Scruggs indictment IX

Yes, it seems there were wiretaps. Defendants will be seeing evidence from the prosecution momentarily which might (or might not) be the trigger for further flipping and early plea deals, if such there will be.

There is enormous curiosity (e.g.) about P.L. Blake, to whom Scruggs says he paid $10 million (and tens of millions more in future payments) for vaguely described intelligence services aimed at swaying political influentials during the tobacco caper. Per a 1997 account posted at Y’All Politics, “Blake pleaded ‘no contest’ in 1988 to a federal charge that he conspired to bribe officials of the now-defunct Mississippi Bank to secure favorable loan terms.” The same article, citing reporting in the Jackson Clarion-Ledger, reports that Blake was in close phone contact between 1994 and 1996 with eventually-disgraced state Auditor Steve Patterson, who after leaving office went into partnership with Timothy Balducci and is one of the five indicted in the current Scruggs affair. Per AP, “Patterson was a banker at Mississippi Bank before his 1984-1987 tenure as head of the Mississippi Democratic Party.”
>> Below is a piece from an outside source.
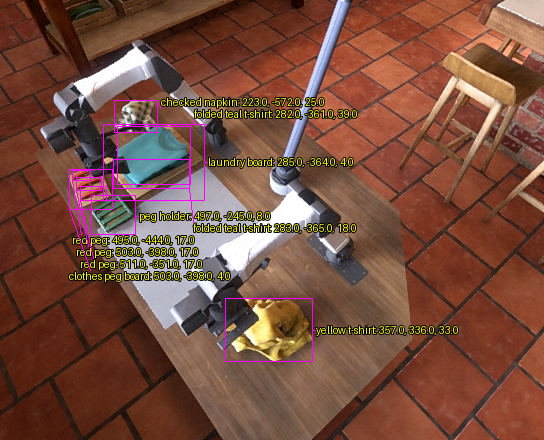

David Rossmiller, as so often, is out front with a report filling in background on two other controversies involving Blake. One arose from a venture into the grain storage business which landed him in a Texas dispute in which his attorney was none other than Fred Thompson, later a Tennessee senator and presidential candidate. The other arose from his cordial dealings with a former chief of staff to Sen. Trent Lott (R-Mississippi).

Harper’s blogger Scott Horton has now published his take, as is his wont heavily dependent on hush-hush (but no doubt wholly trustworthy) confidential sources who float all sorts of theories about scoundrelly doings by the highly placed. He winds up with a theory that would pull Sen. Lott into it (though with no allegation of criminality) by way of the Acker contempt matter, as distinct from either the Balducci/Lackey bribery attempt or, say, the Paul Minor affair. Of Horton’s many anonymously sourced speculations, the one that caught my eye was tucked into a footnote: “A law enforcement official I interviewed, who for professional reasons asked to remain anonymous, told me that Scruggs’s junior partner Sidney Backstrom might take the same road as Balducci.” Now that is news a rumor (more). (Update Tues. evening: Backstrom’s attorney Frank Trapp flatly denies that anything of the sort is in the works: Patsy R. Brumfield, “Backstrom firm on innocence, his attorney says”, Northeast Mississippi Daily Journal, Dec. 12.)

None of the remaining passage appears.